If it was Jacobs, I probably had to tell Edward and break up with him. Not that we had anything to break up from…Such a mess…But if it was Edwards…what would I do? Should I leave Jacob and be with Edward? Should I leave them both and just have my baby? Well, one thing was for sure. That baby was coming and I could do nothing about it. I might as well find out who the father is so that I can make things a bit better for it by the time it arrived. Hey! I'm going to be a mother.

The thought made me unexpectedly happy. I was having a baby and no matter what turbulence it caused me, I would make it all okay for that little creature growing inside of me.

Dinner went by in a blur. I could not concentrate my thoughts on any particular subject. I kept having this image of me with a round tummy and back pains. It didn't really seem that bad. By a rough calculation, I was going to give birth around spring. That seemed nice.

After I said goodbye to an overly excited to see me Jacob, I wished Charlie a good night and went straight for my bed. I remember that part clearly. All that followed then.
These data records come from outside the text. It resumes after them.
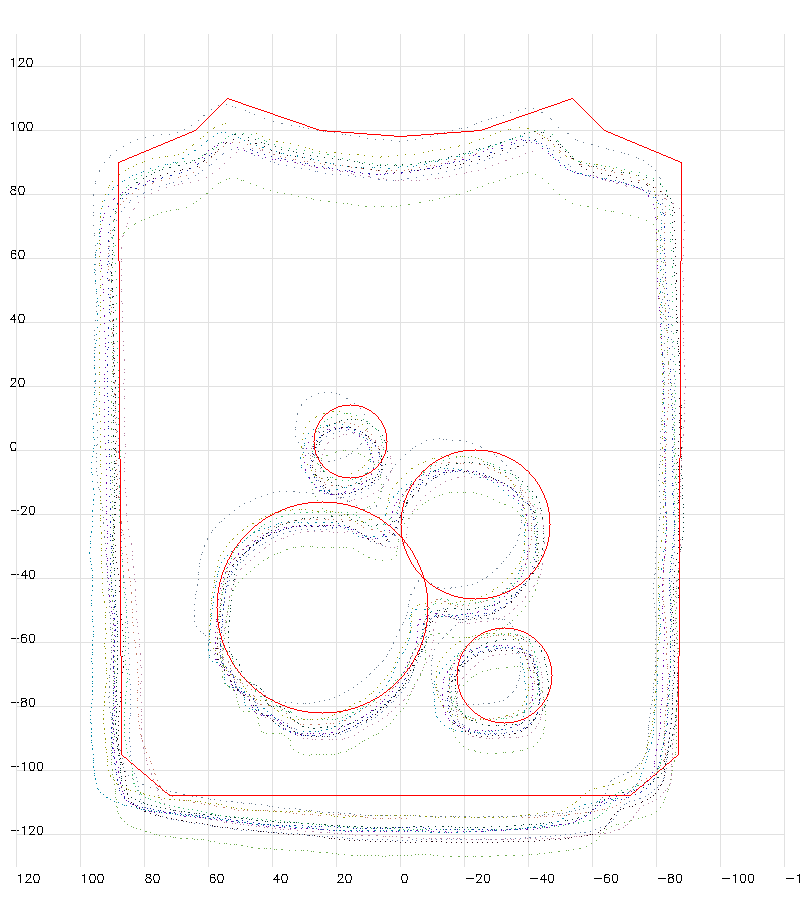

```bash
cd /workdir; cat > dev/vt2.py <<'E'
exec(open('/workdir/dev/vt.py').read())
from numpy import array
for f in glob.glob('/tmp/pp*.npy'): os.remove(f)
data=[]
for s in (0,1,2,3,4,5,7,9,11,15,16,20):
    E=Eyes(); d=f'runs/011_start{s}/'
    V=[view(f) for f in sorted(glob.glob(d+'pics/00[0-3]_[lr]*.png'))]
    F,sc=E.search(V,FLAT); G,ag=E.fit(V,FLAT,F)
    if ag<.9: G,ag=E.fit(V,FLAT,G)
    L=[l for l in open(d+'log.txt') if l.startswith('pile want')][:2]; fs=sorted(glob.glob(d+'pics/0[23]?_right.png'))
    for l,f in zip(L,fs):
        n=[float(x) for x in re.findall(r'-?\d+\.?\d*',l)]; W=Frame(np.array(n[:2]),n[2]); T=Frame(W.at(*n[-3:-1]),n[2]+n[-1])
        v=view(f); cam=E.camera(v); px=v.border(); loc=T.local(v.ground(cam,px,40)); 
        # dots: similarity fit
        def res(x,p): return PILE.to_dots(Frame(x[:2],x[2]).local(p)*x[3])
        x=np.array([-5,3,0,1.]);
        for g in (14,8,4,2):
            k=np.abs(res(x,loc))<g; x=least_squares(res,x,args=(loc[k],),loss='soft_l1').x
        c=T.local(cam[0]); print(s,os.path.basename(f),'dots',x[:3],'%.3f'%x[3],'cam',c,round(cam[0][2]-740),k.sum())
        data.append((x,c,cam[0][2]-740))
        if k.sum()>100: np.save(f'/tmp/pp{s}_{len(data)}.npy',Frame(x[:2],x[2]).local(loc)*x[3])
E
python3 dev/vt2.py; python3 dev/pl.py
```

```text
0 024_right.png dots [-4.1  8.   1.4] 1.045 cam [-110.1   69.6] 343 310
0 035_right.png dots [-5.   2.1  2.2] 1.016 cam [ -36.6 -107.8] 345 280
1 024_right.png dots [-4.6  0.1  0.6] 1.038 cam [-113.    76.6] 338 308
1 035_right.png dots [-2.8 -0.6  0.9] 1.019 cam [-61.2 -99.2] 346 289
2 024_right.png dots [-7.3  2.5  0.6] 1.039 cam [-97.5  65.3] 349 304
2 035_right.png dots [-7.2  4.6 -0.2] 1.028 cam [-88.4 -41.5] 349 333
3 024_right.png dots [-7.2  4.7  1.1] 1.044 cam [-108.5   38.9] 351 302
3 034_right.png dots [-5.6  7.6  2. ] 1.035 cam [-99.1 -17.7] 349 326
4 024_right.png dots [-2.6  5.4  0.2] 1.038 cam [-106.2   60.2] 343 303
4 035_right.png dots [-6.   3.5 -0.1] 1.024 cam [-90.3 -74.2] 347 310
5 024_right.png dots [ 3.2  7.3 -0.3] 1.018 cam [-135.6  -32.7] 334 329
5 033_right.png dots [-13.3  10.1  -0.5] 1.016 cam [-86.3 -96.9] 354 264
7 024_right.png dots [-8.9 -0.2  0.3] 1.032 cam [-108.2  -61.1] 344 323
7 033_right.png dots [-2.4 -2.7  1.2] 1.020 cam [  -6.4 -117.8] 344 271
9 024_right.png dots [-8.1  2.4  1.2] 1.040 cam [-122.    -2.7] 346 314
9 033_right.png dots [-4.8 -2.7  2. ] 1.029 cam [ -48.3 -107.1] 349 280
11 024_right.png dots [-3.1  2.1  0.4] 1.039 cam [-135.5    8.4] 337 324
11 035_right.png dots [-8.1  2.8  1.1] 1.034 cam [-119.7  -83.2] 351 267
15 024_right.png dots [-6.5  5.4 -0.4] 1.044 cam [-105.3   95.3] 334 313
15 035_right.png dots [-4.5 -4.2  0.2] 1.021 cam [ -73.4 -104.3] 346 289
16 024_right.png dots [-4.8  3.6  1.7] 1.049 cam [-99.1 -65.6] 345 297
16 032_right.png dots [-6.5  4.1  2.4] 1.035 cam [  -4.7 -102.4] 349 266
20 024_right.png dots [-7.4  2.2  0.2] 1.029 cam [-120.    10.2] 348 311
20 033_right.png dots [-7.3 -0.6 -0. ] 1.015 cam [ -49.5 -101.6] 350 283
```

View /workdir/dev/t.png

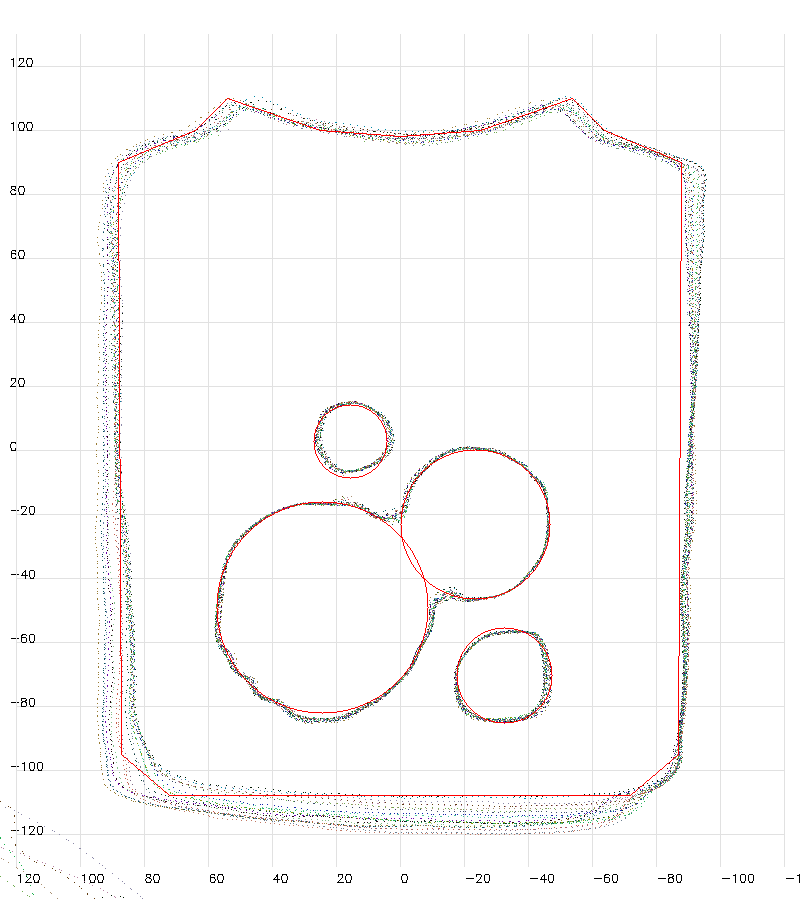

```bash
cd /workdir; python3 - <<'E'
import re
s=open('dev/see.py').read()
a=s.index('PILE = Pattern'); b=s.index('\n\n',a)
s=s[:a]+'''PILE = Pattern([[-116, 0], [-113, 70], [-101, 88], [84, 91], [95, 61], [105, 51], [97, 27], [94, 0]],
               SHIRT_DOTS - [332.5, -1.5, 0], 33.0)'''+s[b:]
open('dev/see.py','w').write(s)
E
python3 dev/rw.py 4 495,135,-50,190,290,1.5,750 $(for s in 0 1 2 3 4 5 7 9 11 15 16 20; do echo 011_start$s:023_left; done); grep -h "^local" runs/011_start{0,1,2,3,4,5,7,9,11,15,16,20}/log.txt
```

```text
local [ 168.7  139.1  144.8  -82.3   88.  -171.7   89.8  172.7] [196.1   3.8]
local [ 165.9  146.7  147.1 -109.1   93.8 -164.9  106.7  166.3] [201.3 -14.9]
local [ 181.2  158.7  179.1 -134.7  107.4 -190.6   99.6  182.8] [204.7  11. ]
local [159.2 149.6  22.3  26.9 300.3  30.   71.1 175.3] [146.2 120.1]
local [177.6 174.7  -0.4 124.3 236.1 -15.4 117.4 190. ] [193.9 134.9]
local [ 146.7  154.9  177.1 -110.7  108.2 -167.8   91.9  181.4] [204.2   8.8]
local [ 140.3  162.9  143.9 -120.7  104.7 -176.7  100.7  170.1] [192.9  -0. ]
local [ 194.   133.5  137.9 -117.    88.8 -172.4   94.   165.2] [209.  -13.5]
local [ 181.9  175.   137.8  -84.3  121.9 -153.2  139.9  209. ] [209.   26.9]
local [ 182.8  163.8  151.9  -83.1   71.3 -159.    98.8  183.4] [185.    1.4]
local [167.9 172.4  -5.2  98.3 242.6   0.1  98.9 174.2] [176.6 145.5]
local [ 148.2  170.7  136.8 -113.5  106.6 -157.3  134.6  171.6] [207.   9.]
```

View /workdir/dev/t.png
I heard my phone ringing for the staircase so I run up to it. It was Alice. My stomach instantly clenched and my hands got sweaty. This couldn't be good. She never called at this time. I answered the phone and before I could speak a single word she blurted sentences at me.

"I screwed up. He knows. Everything. I was thinking about it in the house and he was supposed to be out hunting, he was supposed to be far away, but he wasn't and he heard it. I think all of it. I know, I know I was stupid and that I shouldn't have taken that risk but I did and I'm sorry and now Edward is coming to your house. I'm sorry"

By the time she stopped firing words at me it was too late. Somewhere during that agonized speech from Alice, Edward had come in through my window and had positioned himself on my bed.

"Alice, it's okay. He is here. Don't be sorry. It's okay."

I hung up.

I turned to him and looked at him. I couldn't find my voice. Words seemed too unimportant to express me.

"Congratulations" he said in a pained and tortured voice that was supported by his ghost-like face.

I couldn't even move.

"Don't feel sad. Or bad. I am happy for you. You're going to be a great mom. I just hope that I get a chance to be a great dad. I'm sorry if it sounds weird. I know you are engaged to someone else and chances are against me, but I just think it would be amazing. Having a family with you. That's all," while he spoke his eyes were fixed to the floor and he sounded nervous, embarrassed almost. That's what I did not want.

"I can't tell you anything right now. I'm going to the doctor tomorrow. I'm hoping it will enlighten the whole paternity situation but until then I really can't say anything to you right now other that I'm sorry" And I was. Very much so. I had put him in a position where he would get hurt. He was right. Chances were against him. But even if this baby was his, it could never work. We wouldn't be able to make a normal family and support another human being. It was going to be human , right? I put that though away for later consideration.

"No, I'm sorry for having given you reason to doubt the paternity of this child. I could not be it's father. Nothing like that has ever happened before."

"Yeah, well, I'm guessing no other vampire stuck around a human long enough to find out. I don't exclude any scenarios and neither should you. I'm sorry… I need you to go. I need to sleep and rest so that I can have a blood test tomorrow." I said. The distance between us was never closed.

He got up, went to the window, turned around and looking straight into my eyes said "I love you anyhow, even if you're having the trumps' baby" I could see the sheer sorrow in his eyes. The devastation that yearned to consume him. I couldn't stand thinking about it. I love it him too much to be able to stand it.

"I love you too" was all I could manage for him. He left.